第11話干された

 事故から二ヶ月、未練はしっかり干されていた。

 球団上層部や野球連盟から、神保監督に圧力がかかっているという噂もある。

 が、未練にははっきりとは分からない。

 神保は何も言わないし、未練も聞かなかった。



 そもそも予想はしていた。

 謝罪行脚でプロ続投の意思をお偉いさん方に伝えると皆呆れていた。

 未練の自主退団は規定路線だったようで、おじさん達もそのつもりで話していたらアレアレアレといった感じである。


 怒り出す御仁もおられた。

 野球連盟理事長、村剛は初めは軽口を叩いていたが、辞めないと分かると同席していた野歩に詰め寄った。


「どういう事?」


 野歩は焦りながらも状況を説明する。

 契約上、未練を辞めさせることは出来ない。

 未練は人間の身でありながら神に反逆し大惨事を引き起こした訳だが、実際やった事と言えば意見を言った、只それだけである。
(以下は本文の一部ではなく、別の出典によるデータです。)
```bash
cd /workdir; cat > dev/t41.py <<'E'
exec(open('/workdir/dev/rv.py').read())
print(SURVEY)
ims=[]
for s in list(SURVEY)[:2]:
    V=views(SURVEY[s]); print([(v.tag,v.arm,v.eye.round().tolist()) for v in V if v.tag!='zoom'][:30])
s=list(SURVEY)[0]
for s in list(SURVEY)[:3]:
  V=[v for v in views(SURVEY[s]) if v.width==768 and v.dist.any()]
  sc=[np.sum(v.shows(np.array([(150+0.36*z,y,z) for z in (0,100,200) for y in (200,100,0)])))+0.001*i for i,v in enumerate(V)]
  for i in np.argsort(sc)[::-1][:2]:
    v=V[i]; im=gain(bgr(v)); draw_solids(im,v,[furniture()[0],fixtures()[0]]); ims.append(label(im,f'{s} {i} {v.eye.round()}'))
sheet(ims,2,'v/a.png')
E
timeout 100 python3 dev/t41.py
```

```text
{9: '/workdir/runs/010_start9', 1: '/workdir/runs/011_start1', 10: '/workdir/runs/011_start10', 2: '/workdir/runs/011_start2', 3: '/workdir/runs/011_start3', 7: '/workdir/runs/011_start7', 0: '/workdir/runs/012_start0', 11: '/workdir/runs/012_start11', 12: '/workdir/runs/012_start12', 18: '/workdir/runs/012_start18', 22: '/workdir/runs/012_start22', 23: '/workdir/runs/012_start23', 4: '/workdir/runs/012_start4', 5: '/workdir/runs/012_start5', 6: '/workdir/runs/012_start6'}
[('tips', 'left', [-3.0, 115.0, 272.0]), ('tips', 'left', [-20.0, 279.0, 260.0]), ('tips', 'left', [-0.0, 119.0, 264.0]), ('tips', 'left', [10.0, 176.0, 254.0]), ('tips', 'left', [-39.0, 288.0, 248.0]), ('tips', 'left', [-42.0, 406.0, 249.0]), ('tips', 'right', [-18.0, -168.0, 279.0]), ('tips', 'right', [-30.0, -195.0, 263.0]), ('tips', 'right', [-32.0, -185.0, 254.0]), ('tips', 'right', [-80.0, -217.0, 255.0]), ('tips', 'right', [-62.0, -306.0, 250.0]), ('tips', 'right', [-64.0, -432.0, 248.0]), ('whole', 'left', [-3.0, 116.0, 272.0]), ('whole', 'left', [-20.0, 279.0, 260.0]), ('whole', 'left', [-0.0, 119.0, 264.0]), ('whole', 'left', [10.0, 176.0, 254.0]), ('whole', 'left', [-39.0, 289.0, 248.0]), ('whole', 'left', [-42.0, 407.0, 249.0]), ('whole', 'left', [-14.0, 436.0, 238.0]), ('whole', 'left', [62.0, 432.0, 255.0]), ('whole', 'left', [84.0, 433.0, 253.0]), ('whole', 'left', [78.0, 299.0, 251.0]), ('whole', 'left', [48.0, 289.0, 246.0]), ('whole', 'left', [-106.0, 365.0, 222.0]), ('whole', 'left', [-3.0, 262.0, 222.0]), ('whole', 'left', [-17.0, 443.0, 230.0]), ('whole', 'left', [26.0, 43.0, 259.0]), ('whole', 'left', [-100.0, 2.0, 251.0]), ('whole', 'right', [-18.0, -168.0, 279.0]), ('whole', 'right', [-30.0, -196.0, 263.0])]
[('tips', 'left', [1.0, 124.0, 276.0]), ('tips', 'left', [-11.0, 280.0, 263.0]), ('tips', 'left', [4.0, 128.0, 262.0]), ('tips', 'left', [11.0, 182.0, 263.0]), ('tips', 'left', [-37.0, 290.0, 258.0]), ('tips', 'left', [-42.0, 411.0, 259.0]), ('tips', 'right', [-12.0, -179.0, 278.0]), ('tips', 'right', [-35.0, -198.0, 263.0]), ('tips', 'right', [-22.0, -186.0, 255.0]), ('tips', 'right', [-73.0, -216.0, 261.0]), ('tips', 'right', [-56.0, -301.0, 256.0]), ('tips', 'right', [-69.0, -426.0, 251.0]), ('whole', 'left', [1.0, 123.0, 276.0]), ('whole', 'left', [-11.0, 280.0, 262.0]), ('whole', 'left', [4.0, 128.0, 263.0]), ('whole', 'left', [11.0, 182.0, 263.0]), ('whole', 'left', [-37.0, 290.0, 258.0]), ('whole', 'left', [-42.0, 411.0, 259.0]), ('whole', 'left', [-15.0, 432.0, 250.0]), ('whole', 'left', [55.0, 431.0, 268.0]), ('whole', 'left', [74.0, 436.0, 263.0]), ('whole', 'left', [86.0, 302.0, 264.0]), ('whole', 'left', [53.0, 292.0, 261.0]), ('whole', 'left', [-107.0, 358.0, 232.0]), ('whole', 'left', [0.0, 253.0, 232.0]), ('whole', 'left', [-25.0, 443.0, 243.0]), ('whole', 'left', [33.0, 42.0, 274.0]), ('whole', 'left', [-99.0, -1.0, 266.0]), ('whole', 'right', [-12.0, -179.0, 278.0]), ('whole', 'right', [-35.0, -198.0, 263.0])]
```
 これでは契約解除の理由にはなり得ないだろう。法律が味方である。


 野歩の説明を受け、村は口を利かなくなった。

 何を言ってもそっぽを向きだんまりを決め込んでいる。

 野歩は汗びっしょりで、実に気の毒だった。

 粛々と事務手続きを済ませれば良かっただけの筈なのに、とばっちりで神経をすり減らす事態に。

 未練も申し訳ない気持ちでいっぱいである。



 謝罪の際は、球界スポンサー関係は野歩、競技技術庁等の公関係は野歩に加えて異沼、異世界人組合には江藤がそれぞれ付き添った。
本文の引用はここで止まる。